I sent her to a school for the arts as a creative writer in middle school. She needed the outlet for the heavy feelings she carried. At eleven she was carrying the world.
 Was that when it began?
She never planned to be a writer and as she progressed to the high school for the arts, she thought about becoming a psychologist. Once again, to save, to protect, to serve. In tenth grade she began writing a story for one of her classes. It was about a couple who were both serving in  a war. She was researching her topic carefully for authenticity. I remember her once again coming to me angry.
 "The Army doesn't allow women to serve in the 'Special Forces!' " That's just stupid!
Was this when it began?
 After a time I realized she was still researching long after the story was set aside. And then I received the letter from the Marine Corps. informing me that my 15 year old was inquiring about joining and that they weren't allowed to actively speak with her about being recruited until after she turned 17 or in January of her Junior year. She came to me and said she wanted to leave the school for the arts. It wasn't getting her to the future she wanted. She was heart broken to leave but at the same time her focus had shifted. She had a new plan.
And that is definitely when it began but at the same time it merely came full circle.

The Marine Corps. core values are: Honor, Courage and Commitment.
Their Motto: Semper Fidelis-Always Faithful.

She has had these traits since the day she was born.

In July of 2012 when she was 16 she couldn't take it anymore and begged me to take her to the Recruiting office. Technically they weren't supposed to talk to her but she only had a few weeks till she turned 17 and I was with her, so they did interview her. I wrote about that day HERE.

We told her we wouldn't sign the papers and she would have to wait till she turned 18 but after her 17th birthday in September 2012 she began to plague us. We made her wait six months until January of this year, just to be sure, but her commitment never wavered and we signed. After talking to her recruiter multiple times we decided that the Delayed Entry Program would be a plus, as she would have physical training and other benefits to better prepare her for boot camp. She made it through MEPS the Military Entrance Processing Station and initially swore in on January 31. Her original ship date was August of this year but has been delayed twice while they waited for an opening in her preferred job area. That has been extremely draining and stressful for all of us. Not knowing what was going to happen or when. And now? Now in 9 days the Marine Corps will pick up my baby girl and take her to a hotel. We will lose all contact at that moment. The next morning she will have a second trip to MEPS for a double check and then be put on a bus for Parris Island SC. When she arrives she will be allowed one scripted phone call to let us know she arrived safely. Unlike other military branches, which train for 8 weeks, the MC trains for 13 grueling weeks in which we will have no interaction with her other than hand written letters. I am going to miss her more than I can express and am so proud I can't express it either. As I mom I worry, but not as you might expect. I'm not worried about her career choice. I'm worried about her heart and her hopes and I want her dreams to come true. And...
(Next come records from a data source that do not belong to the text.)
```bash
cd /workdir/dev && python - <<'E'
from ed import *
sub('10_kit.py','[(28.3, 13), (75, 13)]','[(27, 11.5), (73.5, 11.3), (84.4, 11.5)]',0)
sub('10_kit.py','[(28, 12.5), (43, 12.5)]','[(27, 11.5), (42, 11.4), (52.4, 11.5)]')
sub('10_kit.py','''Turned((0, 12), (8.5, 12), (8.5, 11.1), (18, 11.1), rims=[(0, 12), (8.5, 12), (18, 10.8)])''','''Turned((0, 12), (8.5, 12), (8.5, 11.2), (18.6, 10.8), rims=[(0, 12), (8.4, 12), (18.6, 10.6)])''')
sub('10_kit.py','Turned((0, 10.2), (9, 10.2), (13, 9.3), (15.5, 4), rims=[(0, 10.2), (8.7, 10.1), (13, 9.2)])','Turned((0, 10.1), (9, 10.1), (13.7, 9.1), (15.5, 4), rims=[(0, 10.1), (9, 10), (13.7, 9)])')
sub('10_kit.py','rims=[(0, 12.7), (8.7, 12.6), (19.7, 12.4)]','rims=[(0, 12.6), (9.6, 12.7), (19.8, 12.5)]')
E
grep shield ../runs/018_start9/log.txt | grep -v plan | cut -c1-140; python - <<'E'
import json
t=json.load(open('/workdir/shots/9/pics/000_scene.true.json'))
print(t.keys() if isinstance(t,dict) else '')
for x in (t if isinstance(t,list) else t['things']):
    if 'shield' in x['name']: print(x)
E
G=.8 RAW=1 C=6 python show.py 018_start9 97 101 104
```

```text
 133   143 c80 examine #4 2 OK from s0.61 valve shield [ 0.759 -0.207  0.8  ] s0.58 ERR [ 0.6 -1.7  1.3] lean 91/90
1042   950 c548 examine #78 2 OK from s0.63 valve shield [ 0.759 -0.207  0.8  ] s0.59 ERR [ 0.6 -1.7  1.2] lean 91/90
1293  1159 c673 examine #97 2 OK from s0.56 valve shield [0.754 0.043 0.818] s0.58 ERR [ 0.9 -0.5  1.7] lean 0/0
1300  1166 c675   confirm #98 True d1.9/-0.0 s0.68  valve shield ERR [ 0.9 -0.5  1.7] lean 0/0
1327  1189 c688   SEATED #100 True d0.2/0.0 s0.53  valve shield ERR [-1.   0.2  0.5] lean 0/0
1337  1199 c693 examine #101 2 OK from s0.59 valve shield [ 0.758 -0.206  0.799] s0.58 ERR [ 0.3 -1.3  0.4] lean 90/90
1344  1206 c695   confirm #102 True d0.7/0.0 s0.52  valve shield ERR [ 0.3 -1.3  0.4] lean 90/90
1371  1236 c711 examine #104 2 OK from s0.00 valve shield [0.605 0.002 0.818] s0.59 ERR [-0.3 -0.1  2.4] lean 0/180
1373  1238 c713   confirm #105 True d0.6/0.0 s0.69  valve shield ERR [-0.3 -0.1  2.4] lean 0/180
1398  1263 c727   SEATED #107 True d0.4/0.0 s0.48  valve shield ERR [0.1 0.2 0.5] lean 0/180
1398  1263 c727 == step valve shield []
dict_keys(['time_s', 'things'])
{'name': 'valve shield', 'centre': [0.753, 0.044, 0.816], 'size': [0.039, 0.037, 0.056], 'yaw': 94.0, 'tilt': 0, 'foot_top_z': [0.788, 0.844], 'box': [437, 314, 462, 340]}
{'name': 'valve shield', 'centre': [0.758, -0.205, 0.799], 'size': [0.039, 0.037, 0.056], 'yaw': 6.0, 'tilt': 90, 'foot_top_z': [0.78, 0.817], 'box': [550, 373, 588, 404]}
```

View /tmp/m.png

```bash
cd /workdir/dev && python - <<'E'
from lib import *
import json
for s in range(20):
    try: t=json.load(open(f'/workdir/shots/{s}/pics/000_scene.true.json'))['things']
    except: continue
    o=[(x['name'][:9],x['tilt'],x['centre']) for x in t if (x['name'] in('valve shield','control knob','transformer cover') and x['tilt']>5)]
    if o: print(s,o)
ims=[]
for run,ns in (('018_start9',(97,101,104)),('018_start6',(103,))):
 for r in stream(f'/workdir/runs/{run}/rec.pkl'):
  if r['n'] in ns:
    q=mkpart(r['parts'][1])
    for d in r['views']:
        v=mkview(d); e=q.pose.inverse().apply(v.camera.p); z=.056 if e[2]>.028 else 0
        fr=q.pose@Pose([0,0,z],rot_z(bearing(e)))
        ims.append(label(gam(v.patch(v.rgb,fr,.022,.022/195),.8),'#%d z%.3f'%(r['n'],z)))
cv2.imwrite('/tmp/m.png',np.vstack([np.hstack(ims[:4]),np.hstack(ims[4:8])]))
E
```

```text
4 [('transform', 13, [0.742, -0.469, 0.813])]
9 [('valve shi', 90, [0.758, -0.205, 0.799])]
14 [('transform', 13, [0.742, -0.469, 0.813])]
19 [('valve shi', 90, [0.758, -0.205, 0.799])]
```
There is a reason they are called "THE FEW."

I have no doubt she has everything it takes to make it, as do the recruiters and senior officers for her recruiting station. From her test scores and physical abilities she is considered a valuable recruit.
But things happen. Accidents, illness, myriad possibilities. With no glitches she will excel and achieve this goal she has nurtured for so very long. So I'm asking you this. Regardless of how you may feel about the choice she has made, if you pray please send up a prayer. If you cross your fingers cross them all tight, and if you wish, Wish Upon A Star : ) because she is one, and help this amazing young woman achieve her dream: To Earn the title of United States Marine.

 



For My Starlight: Because I do understand and I know, It's Time. Time To Begin.